A total of NT$6 million (US$179,099) worth of products from small farms in Taitung County have been sold via the Internet in the past few months, the Council of Agriculture said.
The products include red quinoa, brown rice and purple rice, Council of Agriculture Minister Chen Bao-ji (陳保基) said on Friday at a news conference held by the council’s Soil and Water Conservation Bureau (SWCB) at which he introduced a new book that details how young farmers have been selling their products online.
As young people who are Internet savvy have entered the agricultural sector, selling produce online has become increasingly popular among farmers. The government has offered classes, subsidies and other assistance to encourage more young people to go into farming.
Several farmers who sell their produce online attended the news conference.
One of them was 33-year-old Lee Chi-chun (李奇軍), who inherited his father’s organic farm in 2009 when he was 26.
Plum and ginger are his farm’s best-selling products and the business has an annual revenue of about NT$1 million, he said.
Lo Yung-chang (羅永昌), a young farmer who moved back to Taitung’s Chishang Township (池上) with his wife and children from Shanghai more than a year ago, said his brown rice and purple rice are grown using organic methods and fetch prices 30 percent higher than ordinary rice.
Chang Chin-fu (張金福), a farmer in Taitung’s Dawu Township (大武), said he and 17 fellow farmers are growing red quinoa and foxtail millet — both traditional crops of the Paiwan people.
Between them, they harvest 30 tonnes of red quinoa and 25 tonnes of foxtail millet per year, Chang said.
Red quinoa is cultivated in the Americas and is a nutritious food that has been eaten by astronauts, SWCB Taitung official Wang Chih-hui (王志輝) said.
The farmers sell products online in cooperation with the COA and an e-commerce company.
The Wonderful Food Co (台灣好農) chairman Chiang Yen-hung (江衍宏) said the Internet retailer works with between 400 and 500 farmers across the nation, including 30 in Hualien and Taitung counties.
Chiang estimated that the 30 farmers could sell between NT$10 million and NT$20 million worth of products this year via his portal.
In related news, Changhua County’s Da-Yeh University last week said it has been able to grow eight times as many hami melons as a regular greenhouse can produce by using LED lamps and temperature controls.
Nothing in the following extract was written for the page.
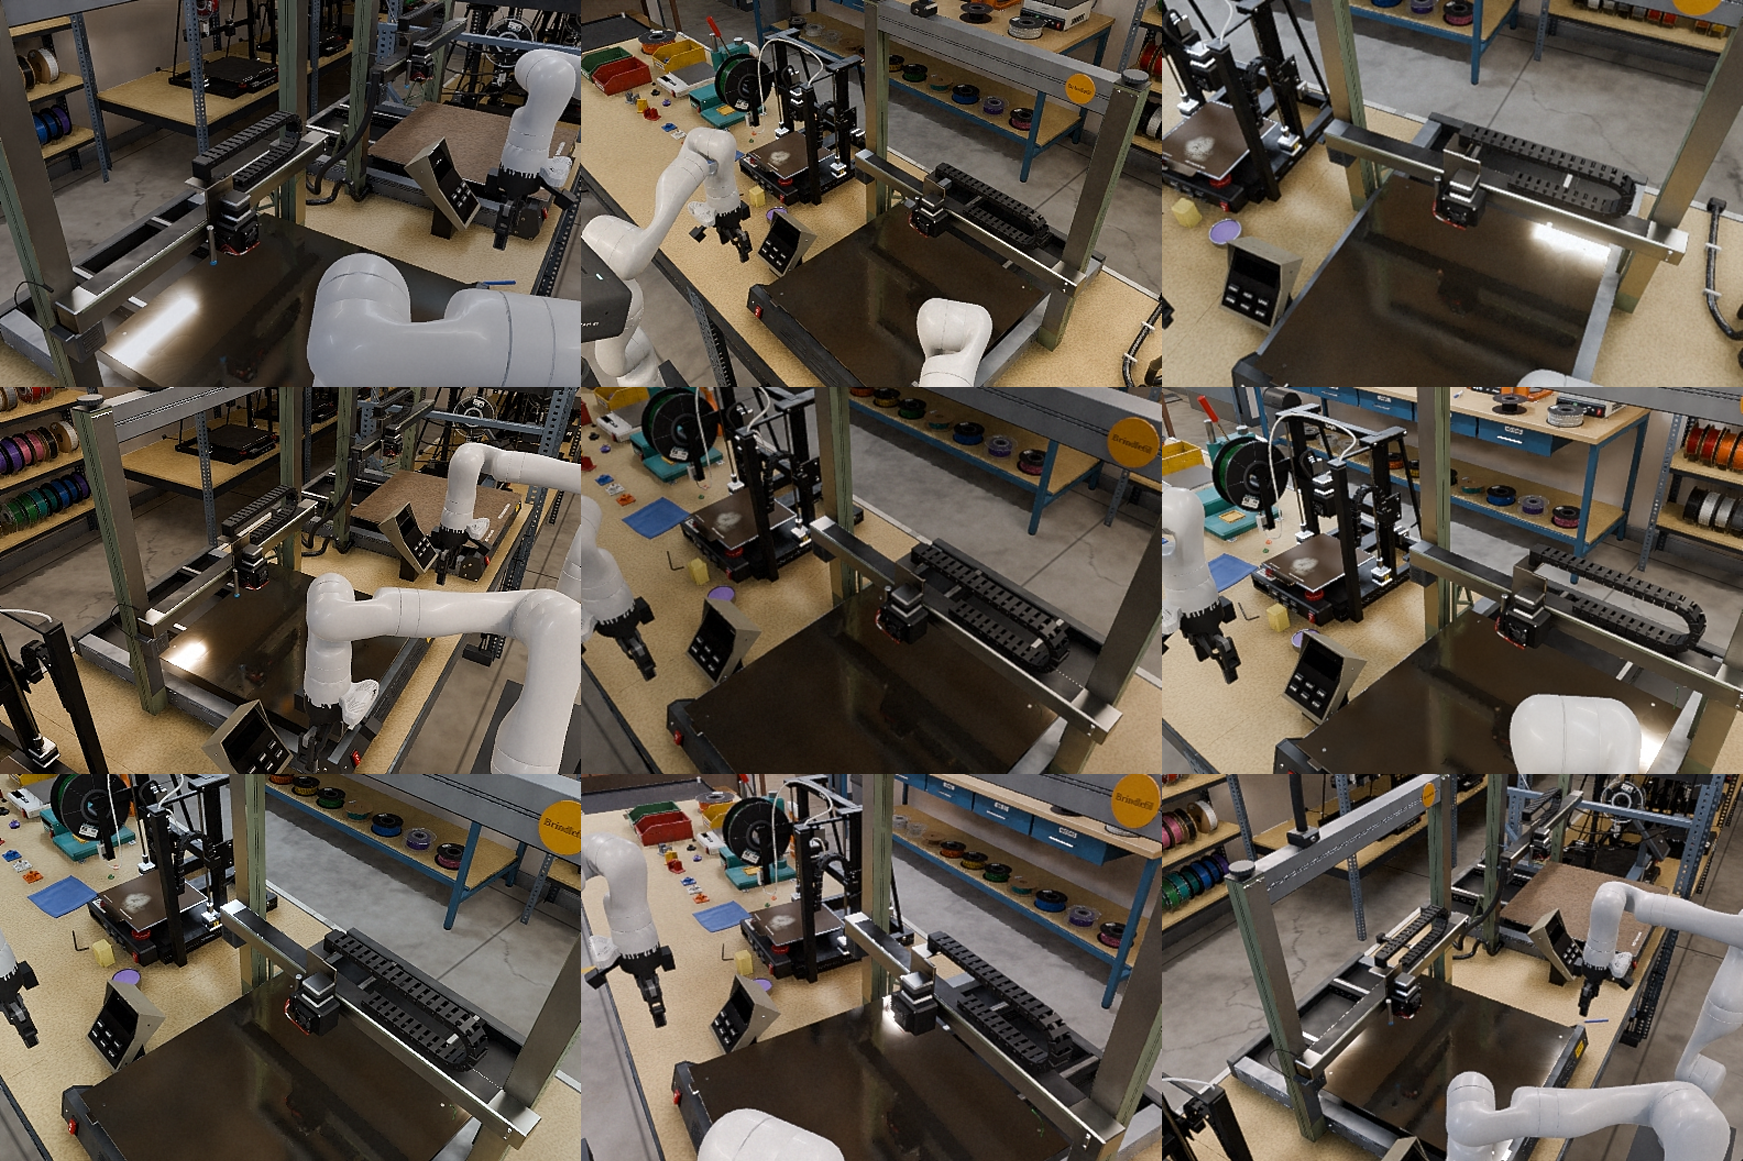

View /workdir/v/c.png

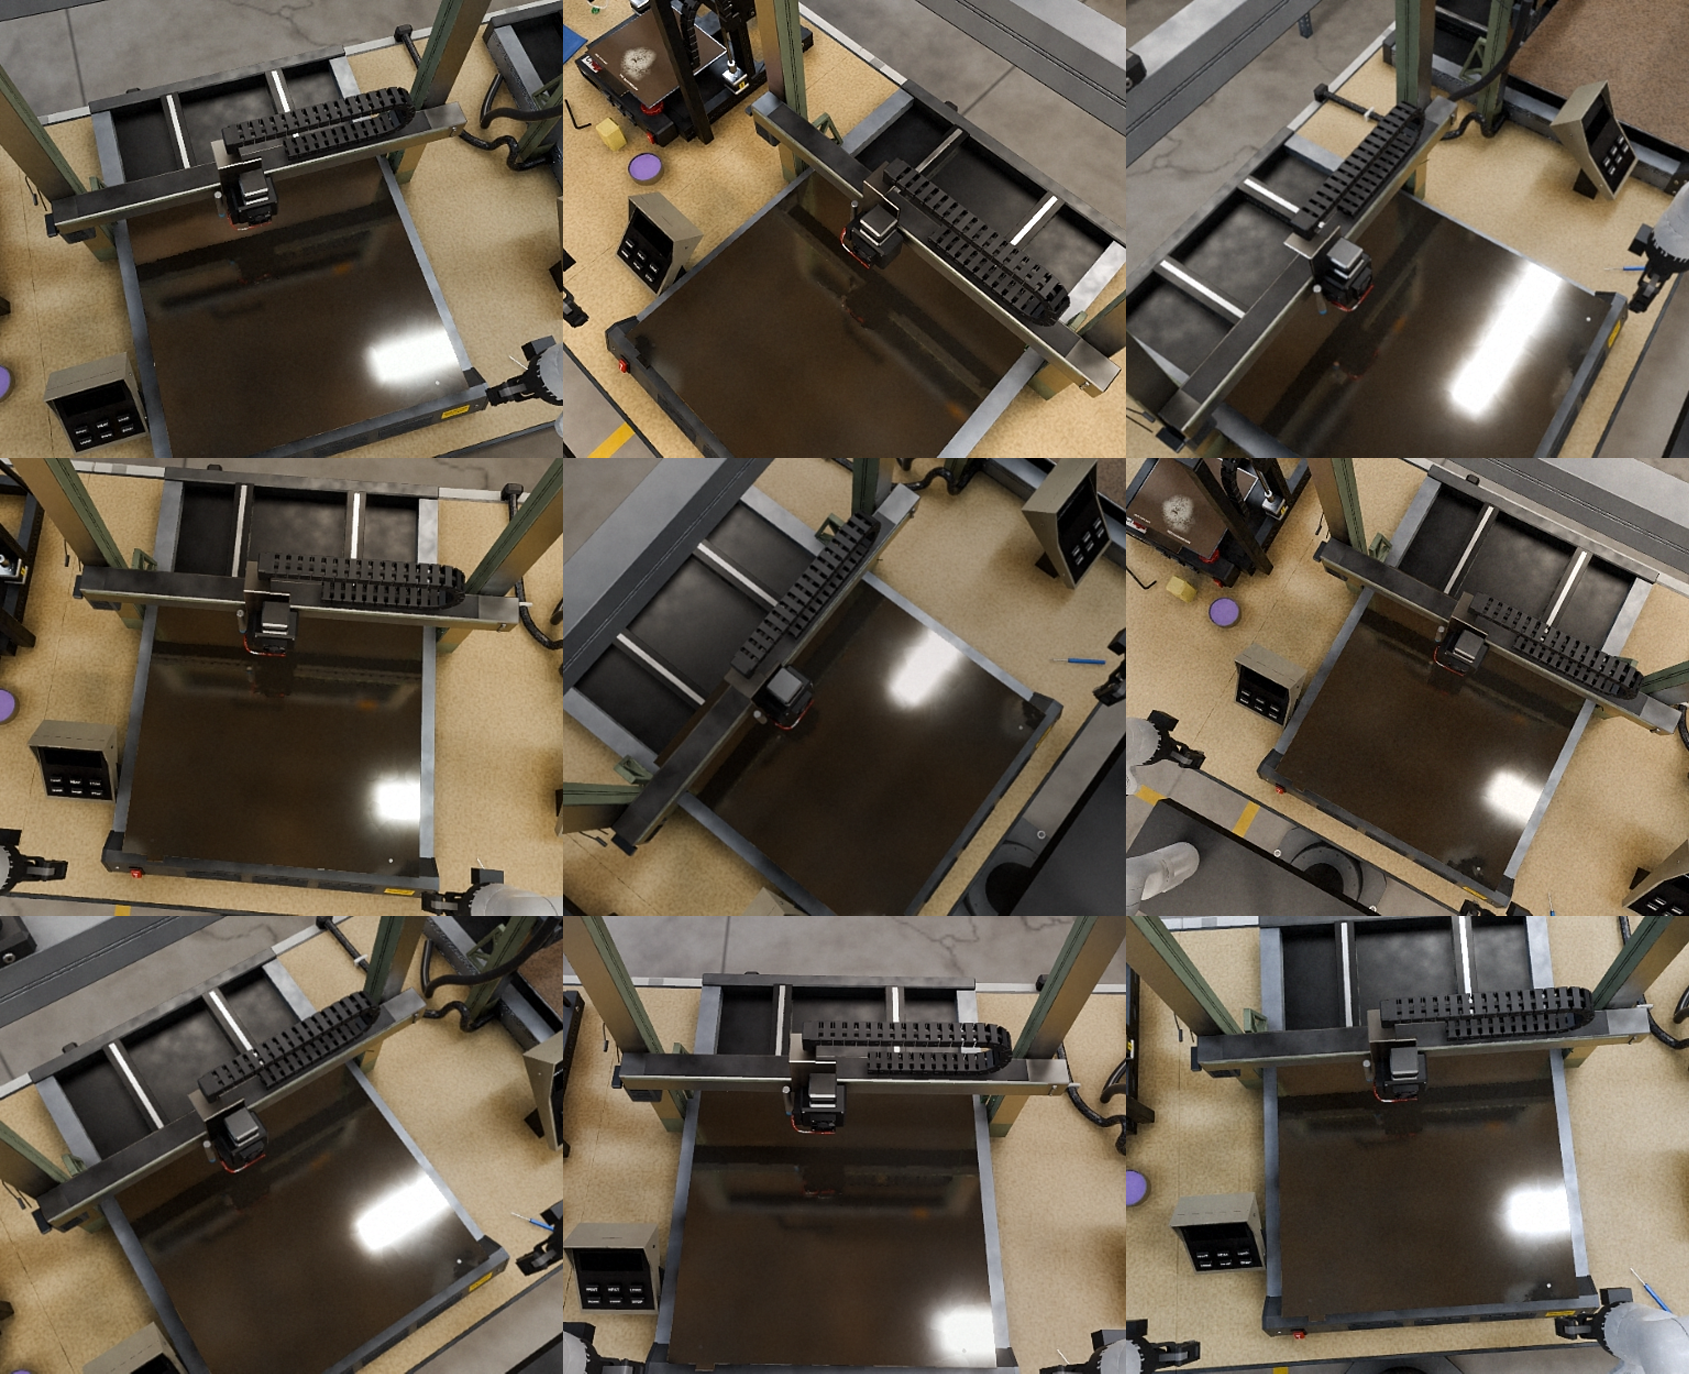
The university has spent years developing technology to grow vegetables in a plant factory set up by the university’s department of molecular biotechnology, university president Wuu Dong-sing (武東星) said on Wednesday.
Hami melons are usually grown outdoors or in greenhouses, but melons grown this way can be subject to pests, disease and pesticide residue, and cannot be harvested year-round, department of molecular biotechnology associate professor Yu Tsong-an (余聰安) said.
Ordinary greenhouses grow three hami melon plants in 1 ping (3.31m2) and harvest nine melons per year, Yu said.
With LED lamps, temperature control mechanisms and no pesticide, the university’s facility can produce five melon plants in the same area and harvest about 75 melons a year, Yu said.